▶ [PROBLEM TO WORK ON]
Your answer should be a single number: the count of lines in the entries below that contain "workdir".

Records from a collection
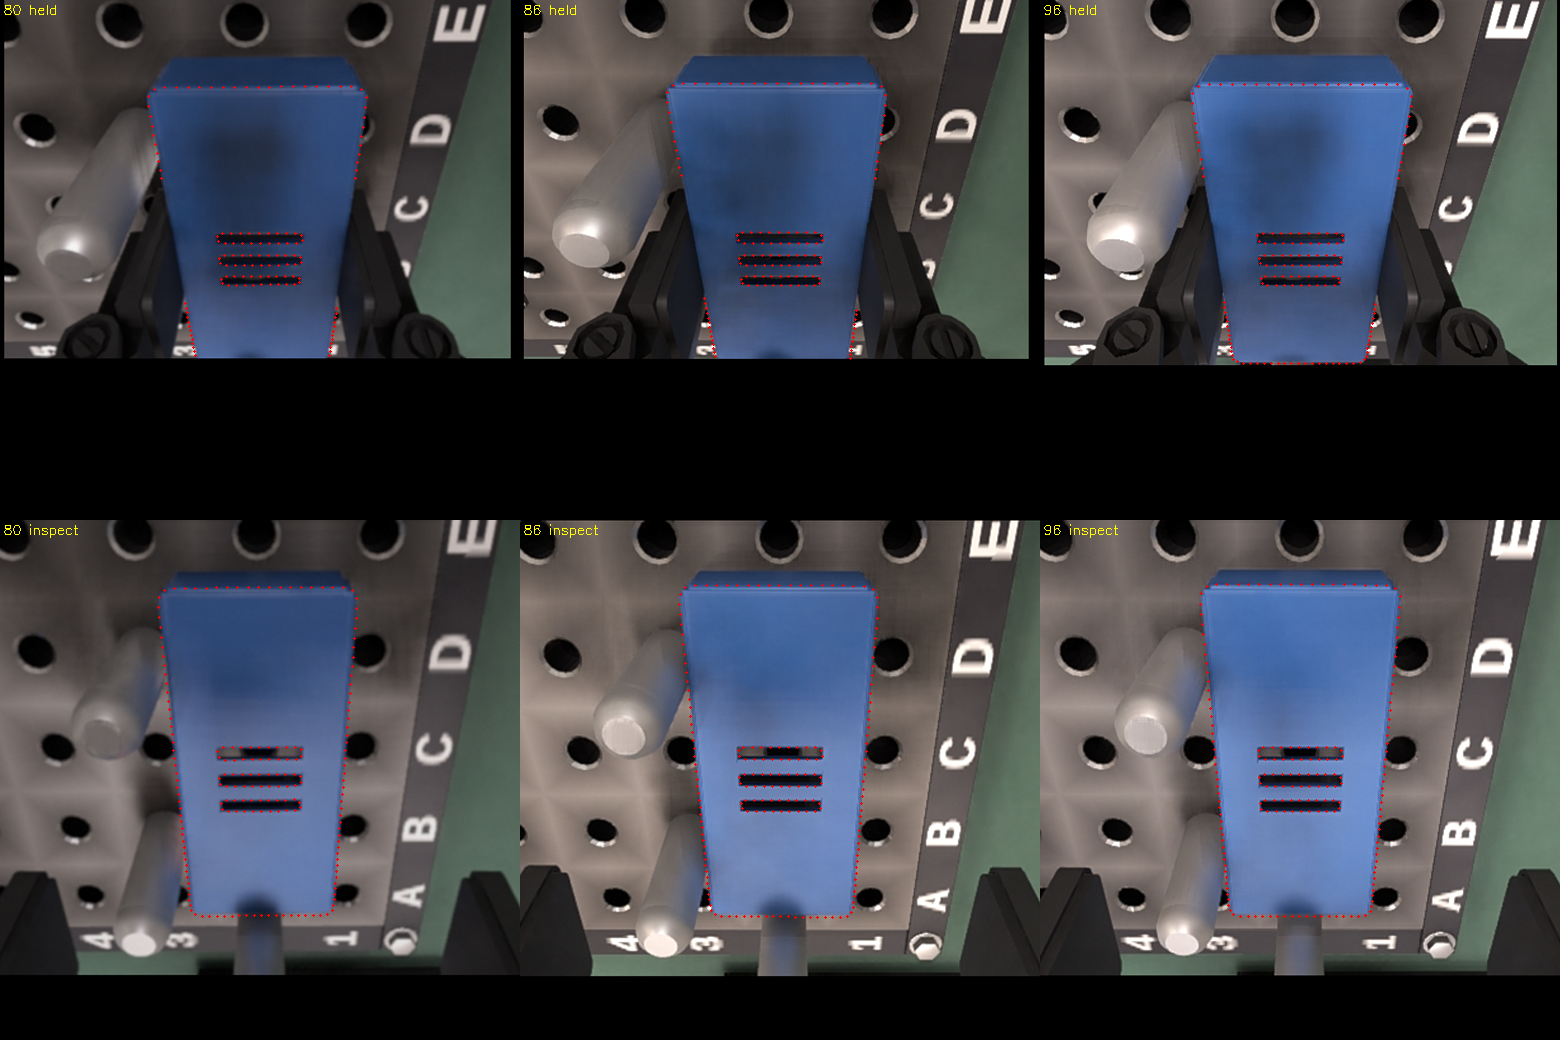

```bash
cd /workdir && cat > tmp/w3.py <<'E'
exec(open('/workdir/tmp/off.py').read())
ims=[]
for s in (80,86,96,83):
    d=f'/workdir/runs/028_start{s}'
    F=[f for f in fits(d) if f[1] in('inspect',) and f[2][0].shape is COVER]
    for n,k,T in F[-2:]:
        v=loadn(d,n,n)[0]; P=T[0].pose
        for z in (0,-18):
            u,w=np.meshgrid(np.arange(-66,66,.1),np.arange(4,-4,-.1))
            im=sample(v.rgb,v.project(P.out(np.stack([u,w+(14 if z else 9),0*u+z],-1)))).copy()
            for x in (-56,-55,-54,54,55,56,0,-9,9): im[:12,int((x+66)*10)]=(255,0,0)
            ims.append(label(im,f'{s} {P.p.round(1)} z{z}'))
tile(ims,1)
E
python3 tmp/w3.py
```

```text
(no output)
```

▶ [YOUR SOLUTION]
3